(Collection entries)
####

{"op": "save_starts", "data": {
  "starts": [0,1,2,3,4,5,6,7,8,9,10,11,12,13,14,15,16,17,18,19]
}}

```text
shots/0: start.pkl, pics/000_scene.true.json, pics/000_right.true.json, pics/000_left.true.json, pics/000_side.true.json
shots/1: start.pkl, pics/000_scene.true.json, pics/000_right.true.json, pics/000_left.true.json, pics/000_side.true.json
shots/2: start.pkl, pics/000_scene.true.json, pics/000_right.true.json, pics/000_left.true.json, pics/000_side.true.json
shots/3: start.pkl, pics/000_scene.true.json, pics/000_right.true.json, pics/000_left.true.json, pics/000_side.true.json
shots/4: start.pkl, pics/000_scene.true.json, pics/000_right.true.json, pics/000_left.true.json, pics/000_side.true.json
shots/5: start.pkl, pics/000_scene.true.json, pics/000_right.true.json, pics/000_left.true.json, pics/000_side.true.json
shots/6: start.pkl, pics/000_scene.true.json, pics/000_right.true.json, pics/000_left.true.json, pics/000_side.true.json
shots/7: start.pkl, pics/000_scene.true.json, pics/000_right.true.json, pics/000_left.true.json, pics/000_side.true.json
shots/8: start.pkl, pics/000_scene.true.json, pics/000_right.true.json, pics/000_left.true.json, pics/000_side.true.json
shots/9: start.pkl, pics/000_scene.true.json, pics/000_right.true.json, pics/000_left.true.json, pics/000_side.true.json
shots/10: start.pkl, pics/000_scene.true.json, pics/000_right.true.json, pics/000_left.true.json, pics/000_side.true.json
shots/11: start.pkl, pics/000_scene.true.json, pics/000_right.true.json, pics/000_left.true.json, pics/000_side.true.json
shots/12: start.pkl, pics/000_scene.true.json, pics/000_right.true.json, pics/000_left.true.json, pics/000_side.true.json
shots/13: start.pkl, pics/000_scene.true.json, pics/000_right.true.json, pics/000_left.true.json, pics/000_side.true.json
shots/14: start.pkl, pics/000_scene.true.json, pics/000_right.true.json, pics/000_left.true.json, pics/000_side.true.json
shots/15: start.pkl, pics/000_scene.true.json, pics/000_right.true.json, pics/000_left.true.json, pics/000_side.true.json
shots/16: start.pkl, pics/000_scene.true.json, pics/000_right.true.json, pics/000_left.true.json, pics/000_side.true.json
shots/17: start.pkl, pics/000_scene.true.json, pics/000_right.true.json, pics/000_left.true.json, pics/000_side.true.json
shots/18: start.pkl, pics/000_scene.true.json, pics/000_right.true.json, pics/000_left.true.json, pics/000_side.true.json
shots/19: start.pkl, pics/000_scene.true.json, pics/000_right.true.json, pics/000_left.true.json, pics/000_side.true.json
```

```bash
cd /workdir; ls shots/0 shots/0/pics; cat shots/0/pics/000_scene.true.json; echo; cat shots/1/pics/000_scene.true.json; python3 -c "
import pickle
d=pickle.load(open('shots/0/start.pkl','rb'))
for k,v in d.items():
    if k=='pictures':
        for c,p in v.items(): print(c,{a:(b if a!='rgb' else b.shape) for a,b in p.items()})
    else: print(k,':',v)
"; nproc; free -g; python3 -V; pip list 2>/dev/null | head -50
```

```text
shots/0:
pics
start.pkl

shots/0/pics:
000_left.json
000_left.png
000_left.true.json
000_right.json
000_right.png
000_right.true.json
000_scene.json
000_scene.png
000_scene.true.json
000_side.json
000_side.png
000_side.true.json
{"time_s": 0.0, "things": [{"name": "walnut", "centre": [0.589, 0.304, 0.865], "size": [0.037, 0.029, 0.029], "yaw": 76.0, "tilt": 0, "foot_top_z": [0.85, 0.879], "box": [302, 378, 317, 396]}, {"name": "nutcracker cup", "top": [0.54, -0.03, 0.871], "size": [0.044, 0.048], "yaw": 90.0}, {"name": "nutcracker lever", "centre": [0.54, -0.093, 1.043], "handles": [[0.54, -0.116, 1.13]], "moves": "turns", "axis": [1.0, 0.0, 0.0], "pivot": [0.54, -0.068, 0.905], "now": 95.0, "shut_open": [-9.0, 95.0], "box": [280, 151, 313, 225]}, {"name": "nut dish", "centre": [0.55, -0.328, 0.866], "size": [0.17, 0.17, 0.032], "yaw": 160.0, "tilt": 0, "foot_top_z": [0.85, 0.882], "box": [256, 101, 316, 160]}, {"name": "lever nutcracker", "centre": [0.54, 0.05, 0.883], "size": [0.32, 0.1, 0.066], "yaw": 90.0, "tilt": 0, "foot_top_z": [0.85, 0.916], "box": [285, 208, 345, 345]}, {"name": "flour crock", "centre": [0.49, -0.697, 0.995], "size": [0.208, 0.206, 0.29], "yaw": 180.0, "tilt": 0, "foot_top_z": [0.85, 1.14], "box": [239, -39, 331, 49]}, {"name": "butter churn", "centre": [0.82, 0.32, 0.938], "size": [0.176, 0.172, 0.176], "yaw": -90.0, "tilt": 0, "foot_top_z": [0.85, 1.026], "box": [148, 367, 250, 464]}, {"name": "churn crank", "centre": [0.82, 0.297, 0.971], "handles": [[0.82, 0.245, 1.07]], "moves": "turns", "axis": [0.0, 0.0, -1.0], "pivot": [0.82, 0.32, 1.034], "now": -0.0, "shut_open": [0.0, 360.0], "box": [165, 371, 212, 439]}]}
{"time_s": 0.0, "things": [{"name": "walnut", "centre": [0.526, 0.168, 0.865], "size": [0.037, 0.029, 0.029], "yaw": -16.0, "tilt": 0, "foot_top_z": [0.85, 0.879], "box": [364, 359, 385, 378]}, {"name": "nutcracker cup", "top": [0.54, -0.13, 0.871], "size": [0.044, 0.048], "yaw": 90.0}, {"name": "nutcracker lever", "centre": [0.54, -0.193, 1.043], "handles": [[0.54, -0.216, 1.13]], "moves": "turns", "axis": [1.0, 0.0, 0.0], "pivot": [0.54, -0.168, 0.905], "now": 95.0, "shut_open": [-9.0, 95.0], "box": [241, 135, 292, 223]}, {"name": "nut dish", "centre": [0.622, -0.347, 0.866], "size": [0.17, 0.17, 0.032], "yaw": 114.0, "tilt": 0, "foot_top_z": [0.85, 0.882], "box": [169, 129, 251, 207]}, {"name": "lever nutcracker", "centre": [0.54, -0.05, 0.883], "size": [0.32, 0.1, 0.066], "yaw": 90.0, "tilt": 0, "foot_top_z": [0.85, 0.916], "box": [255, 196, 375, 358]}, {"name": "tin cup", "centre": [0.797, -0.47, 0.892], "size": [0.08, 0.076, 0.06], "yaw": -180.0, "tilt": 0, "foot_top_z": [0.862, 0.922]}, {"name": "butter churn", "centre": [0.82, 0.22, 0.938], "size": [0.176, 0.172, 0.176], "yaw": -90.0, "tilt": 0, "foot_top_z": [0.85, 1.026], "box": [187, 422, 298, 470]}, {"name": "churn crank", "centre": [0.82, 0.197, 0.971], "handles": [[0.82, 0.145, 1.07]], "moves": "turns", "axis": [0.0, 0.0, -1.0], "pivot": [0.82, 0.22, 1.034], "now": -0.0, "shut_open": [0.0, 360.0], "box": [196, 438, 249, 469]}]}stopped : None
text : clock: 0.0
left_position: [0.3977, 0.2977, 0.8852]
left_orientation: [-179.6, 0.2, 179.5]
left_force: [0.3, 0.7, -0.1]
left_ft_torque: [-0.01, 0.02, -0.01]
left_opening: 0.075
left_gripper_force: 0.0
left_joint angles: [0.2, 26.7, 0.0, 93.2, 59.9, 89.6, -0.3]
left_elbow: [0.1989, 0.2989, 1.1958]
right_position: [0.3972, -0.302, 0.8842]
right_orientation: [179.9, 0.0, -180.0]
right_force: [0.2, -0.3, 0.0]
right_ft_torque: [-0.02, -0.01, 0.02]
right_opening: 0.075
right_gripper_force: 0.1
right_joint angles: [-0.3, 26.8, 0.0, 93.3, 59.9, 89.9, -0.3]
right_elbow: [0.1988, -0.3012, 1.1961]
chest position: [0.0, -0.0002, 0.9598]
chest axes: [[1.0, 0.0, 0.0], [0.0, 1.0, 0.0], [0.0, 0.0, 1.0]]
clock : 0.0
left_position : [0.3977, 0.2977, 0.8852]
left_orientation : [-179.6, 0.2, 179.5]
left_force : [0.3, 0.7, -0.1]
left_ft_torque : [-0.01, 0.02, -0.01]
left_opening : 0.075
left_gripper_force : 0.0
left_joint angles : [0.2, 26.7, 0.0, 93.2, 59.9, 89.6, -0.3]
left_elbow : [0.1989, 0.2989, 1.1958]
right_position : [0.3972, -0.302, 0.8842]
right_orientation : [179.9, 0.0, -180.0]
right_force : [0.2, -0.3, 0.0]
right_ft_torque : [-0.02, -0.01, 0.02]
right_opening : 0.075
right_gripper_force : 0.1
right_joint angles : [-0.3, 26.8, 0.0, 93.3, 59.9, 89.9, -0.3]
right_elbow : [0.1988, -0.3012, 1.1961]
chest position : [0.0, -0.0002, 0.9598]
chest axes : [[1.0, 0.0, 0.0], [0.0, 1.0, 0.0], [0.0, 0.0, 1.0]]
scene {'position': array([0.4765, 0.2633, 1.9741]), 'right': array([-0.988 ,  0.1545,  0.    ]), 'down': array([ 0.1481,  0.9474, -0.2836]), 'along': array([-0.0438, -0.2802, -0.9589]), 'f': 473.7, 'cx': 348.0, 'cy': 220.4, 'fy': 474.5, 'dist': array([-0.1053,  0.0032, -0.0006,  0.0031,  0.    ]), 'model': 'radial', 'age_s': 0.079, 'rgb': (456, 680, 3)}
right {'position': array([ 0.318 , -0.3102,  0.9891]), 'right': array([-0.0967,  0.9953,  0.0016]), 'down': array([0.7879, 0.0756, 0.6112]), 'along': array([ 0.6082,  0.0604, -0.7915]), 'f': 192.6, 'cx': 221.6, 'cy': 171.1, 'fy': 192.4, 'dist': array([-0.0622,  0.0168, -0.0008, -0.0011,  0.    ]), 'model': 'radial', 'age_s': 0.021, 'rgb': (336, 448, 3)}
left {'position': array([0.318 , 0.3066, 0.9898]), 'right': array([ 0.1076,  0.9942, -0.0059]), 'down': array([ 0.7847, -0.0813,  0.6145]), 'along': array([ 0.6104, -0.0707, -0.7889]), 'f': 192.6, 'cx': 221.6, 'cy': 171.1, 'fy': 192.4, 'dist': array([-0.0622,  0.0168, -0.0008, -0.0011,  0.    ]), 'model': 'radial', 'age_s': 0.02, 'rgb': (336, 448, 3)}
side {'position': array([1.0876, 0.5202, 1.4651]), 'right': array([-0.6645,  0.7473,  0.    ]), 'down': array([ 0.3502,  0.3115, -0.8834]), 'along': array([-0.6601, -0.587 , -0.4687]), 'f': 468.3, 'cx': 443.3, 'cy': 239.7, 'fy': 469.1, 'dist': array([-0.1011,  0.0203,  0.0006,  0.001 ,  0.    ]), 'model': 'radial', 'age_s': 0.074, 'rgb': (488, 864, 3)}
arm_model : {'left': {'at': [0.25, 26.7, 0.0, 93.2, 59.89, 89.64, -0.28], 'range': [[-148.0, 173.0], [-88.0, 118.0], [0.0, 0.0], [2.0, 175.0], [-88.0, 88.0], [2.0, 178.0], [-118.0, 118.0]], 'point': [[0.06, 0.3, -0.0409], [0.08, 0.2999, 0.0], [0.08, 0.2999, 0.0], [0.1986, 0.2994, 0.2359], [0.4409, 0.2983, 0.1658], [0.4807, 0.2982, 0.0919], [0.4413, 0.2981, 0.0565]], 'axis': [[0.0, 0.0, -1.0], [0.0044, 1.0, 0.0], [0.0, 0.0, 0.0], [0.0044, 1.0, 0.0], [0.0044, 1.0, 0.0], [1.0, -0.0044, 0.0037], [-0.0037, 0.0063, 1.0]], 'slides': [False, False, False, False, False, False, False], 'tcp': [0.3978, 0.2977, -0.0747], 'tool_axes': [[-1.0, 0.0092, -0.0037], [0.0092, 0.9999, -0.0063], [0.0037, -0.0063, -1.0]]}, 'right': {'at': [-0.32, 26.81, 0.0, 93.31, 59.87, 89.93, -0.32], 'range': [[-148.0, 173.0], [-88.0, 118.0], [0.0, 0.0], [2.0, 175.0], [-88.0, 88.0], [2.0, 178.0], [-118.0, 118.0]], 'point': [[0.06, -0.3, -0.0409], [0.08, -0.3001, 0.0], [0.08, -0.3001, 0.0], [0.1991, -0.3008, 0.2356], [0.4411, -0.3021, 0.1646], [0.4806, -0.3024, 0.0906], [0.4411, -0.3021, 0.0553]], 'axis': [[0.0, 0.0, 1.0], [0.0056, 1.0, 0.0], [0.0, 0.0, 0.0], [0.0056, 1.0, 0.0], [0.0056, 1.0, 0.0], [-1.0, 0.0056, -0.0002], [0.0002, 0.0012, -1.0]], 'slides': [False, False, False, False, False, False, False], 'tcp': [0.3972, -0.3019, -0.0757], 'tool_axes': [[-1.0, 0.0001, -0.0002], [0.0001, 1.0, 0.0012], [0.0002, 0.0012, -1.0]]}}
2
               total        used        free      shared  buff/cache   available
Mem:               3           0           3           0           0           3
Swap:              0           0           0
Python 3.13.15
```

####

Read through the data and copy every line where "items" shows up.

for k,v in d.items():
        for c,p in v.items(): print(c,{a:(b if a!='rgb' else b.shape) for a,b in p.items()})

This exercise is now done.